Hahn loved reading, and she loved writing. Originally enrolled on the general arts programme at the University of Wisconsin, she then changed to mining engineering. The first woman to join the course, she was told it wasn’t possible for a woman to become a mining engineer. She got her degree in 1926.
Before she graduated, Hahn journeyed across the US in a model T-Ford, dressed as a man, with her friend Dorothy Rape. While she was in New York in the late 1920s doing a graduate course in geology, she sent her brother-in-law letters. He sent them to the New Yorker. The editor, Harold Ross, eventually published Lovely Lady, a sketch of a lunch between two shallow society women, one of whom was Leslie Nast, wife of publisher Condé Nast. He told Hahn, “Young woman, you can be cattier than anyone I know, except maybe Rebecca West. Keep it up!” It was the beginning of a lifelong relationship and she would continue to write for the New Yorker until she died at the age of 92.
“Boxer criticised Hahn’s housekeeping; she replied: ‘Then let’s spend money on nothing else except books.'”

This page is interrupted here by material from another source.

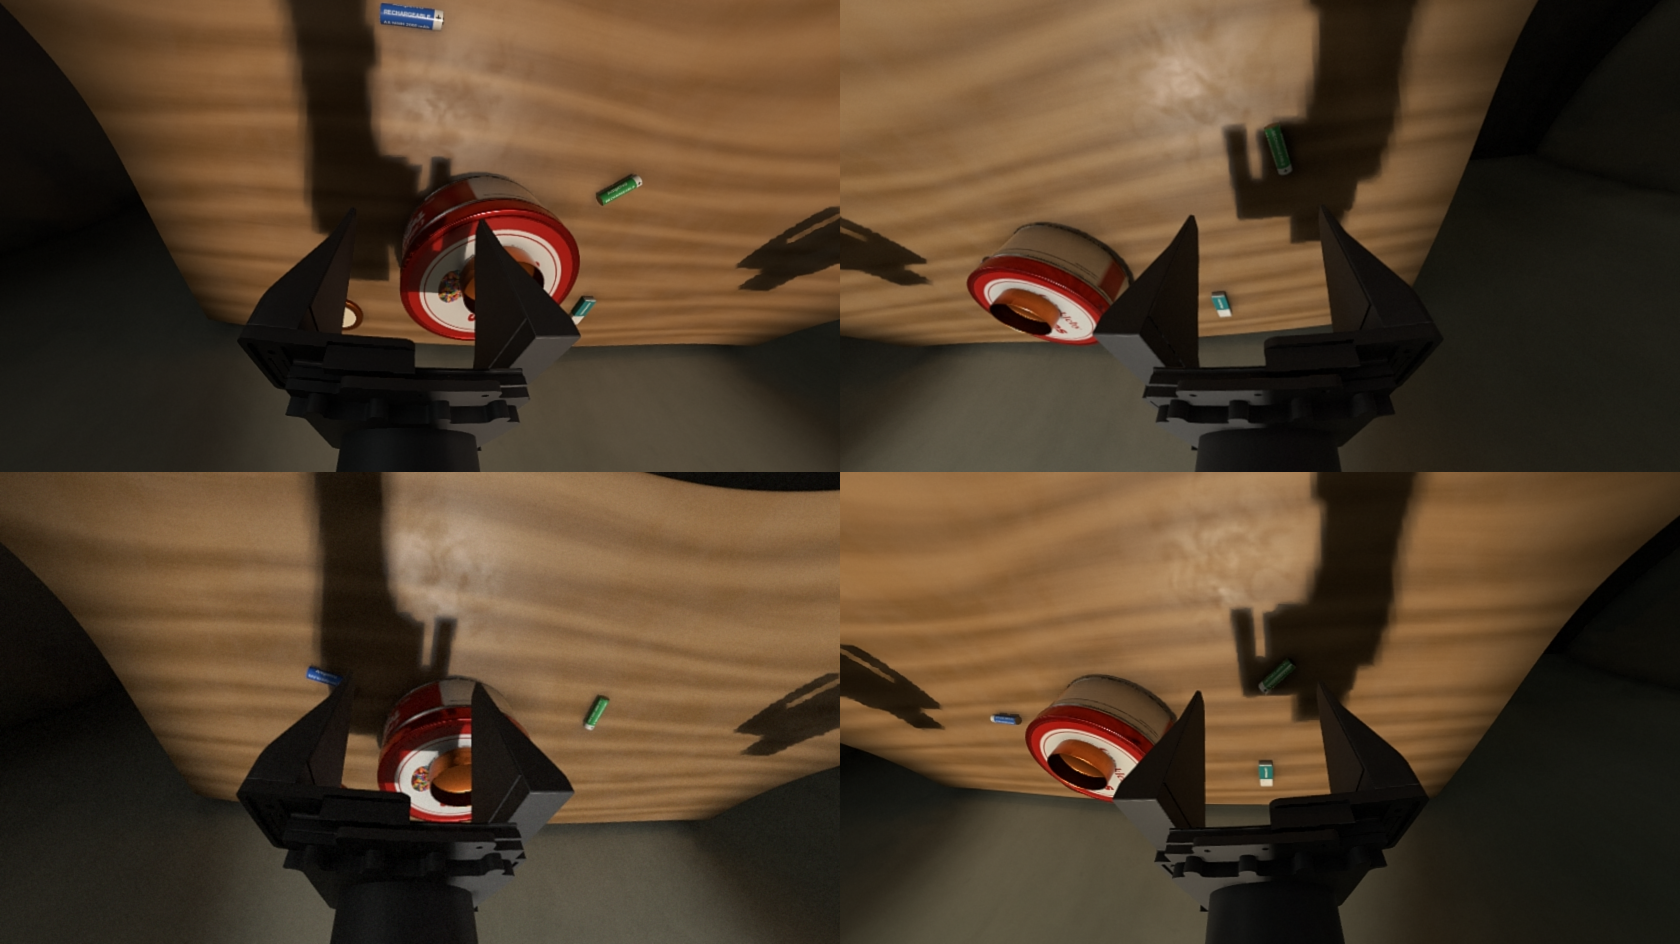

Hahn wrote her first book Seductio ad Absurdum: The Principles and Practices of Seduction, a satire on the art of seduction, in 1930 and used some of the money to go off and travel solo in the Belgian Congo. She’d been invited there by Patrick Putnam, the anthropologist but Hahn didn’t need any encouragement. She was ready for the adventure.
At that time, nice white young unmarried women didn’t go off to the Belgian Congo alone, and if they did try to enter, it was assumed they were prostitutes. Hahn got in anyway, worked for the Red Cross, lived with a Pygmy tribe and travelled across East Africa. During this time she became fascinated with primates, and later wrote about it. Her last book Eve and the Apes spoke about nine women who had raised infant apes.
In 1935 Hahn went off to Shanghai to work as the New Yorker’s China correspondent, where she became concubine to a Chinese poet and an opium addict. She said famously: “Though I had always wanted to be an opium addict, I can’t claim that as the reason I went to China.”
She first met the Chinese poet Zau Sinmay at a party organized by American salon hostess Bernardine Szold-Fritz. And promptly caused a scandal by going home in his car that night. He was a playboy, one of the protagonists of Shanghai’s literary circle, and wrote decadent poetry. He introduced her to circles she would never have had access to otherwise, and it gave her insight into an entire world. She went around the opium dens with him. This was 1930s Shanghai, opium was rife and the city was notorious and wicked.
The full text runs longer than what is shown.